The Montagus only child died young and Elizabeth Montagu took on the daughter of an impoverished relative as a substitute daughter. Her intent, as well as gaining companionship, was to train her up to provide the sort of assistance and support that she had given her husband. After the death of Mr. Montagu, Dorothea Gregory did serve this function for an extended period. She repeated Elizabeth’s path in appearing to have no will or desires of her own but ably serving as Elizabeth’s surrogate in business affairs and social arrangements.

The sticking point in this companionate relationship came from the question of inheritance and legacy. If Dorothea had genuinely been intended as a daughter, Elizabeth could have adopted her, named her as heir, and ensured her permanent financial security. But for reasons that can only be teased out with effort and guesswork, this didn’t happen. It’s likely that Elizabeth’s need to always be the controlling figure and the center of flattery and attention was a major factor. (These features were commented on within the context of her salon, including by her sister Sarah Scott, the author of Millenium Hall.)

Instead of establishing Gregory clearly as her heir, Montagu named her much younger nephew.
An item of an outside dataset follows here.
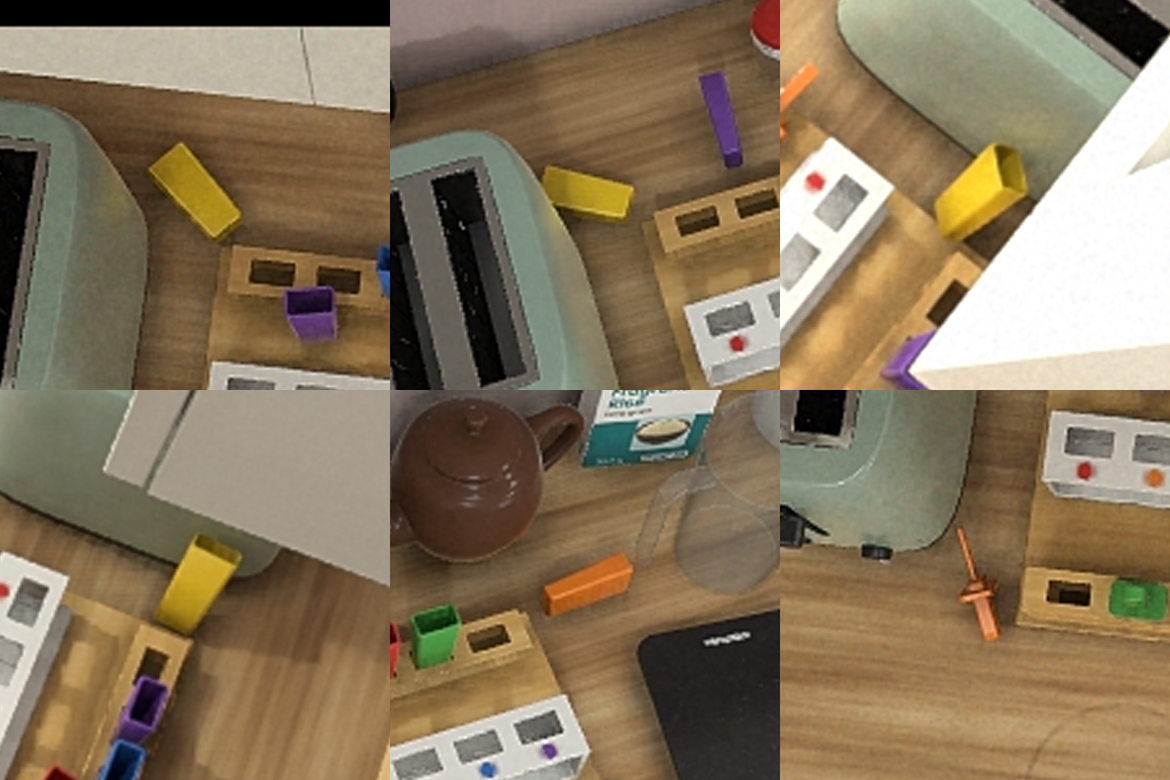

It’s unclear at what point Montagu hit on the plan of retaining Gregory’s services as companion, assistant, and surrogate without needing to provide her with independence, but at some point when the nephew was still in his teens (and a decade younger than Gregory), it was proposed that the two of them should make a match. Gregory responded with a soft refusal, while still giving the impression of compliant obedience. (And, to be fair, it does seem that Gregory was devoted to Montagu and would have liked to make her happy. She just had this idea about preferring to be in love before marrying.)

With the nephew plan delayed but still on the table, Gregory—while on an extended visit with family in Scotland—fell in love with an poor but aspiring clergyman and eventually broached the subject to Montagu about receiving her blessing to marry him.

This was not forthcoming, but at this point Gregory found that “will of her own” that she had previously professed not to have. Montagu was pressured into agreeing that she would agree to the marriage once Gregory’s suitor gained a position with a living sufficient to support a family. And then she appears to have gone to some lengths to sabotage his prospects.

The conflict lasted over an extended period of nearly 2 years with negotiation, conflict, emotional confrontations, and finally an outright break. A family friend of Gregory who had been trying to help make arrangements before being undermined by Montagu helped the couple cobble together sufficient income to bridge the gap until a living was forthcoming. Throughout this time, Gregory showed the ability and resources that not only had attracted Montagu’s attention and approval at the beginning, but that Montagu’s mentorship had helped to develop and solidify in her.

While the Montagu-Gregory relationship had benefitted both of them significantly, it broke at last due to Montagu’s vanity and pride. She had established a name for herself with the Bluestocking circle, but her goal was aggrandizement of her own reputation and the attraction of people who would flatter her personally.

What could have become a social and economic dynasty with Montagu succeeded by a woman who was just as able and talented as she has been, instead resulted in the two women breaking off any connection for the rest of their lives. Given Montagu’s personality, the break was inevitable, given that Gregory was as strong, confident, and determined as she was herself—and just as able to conceal her own goals and ends as Montagu had been, during the course of her marriage.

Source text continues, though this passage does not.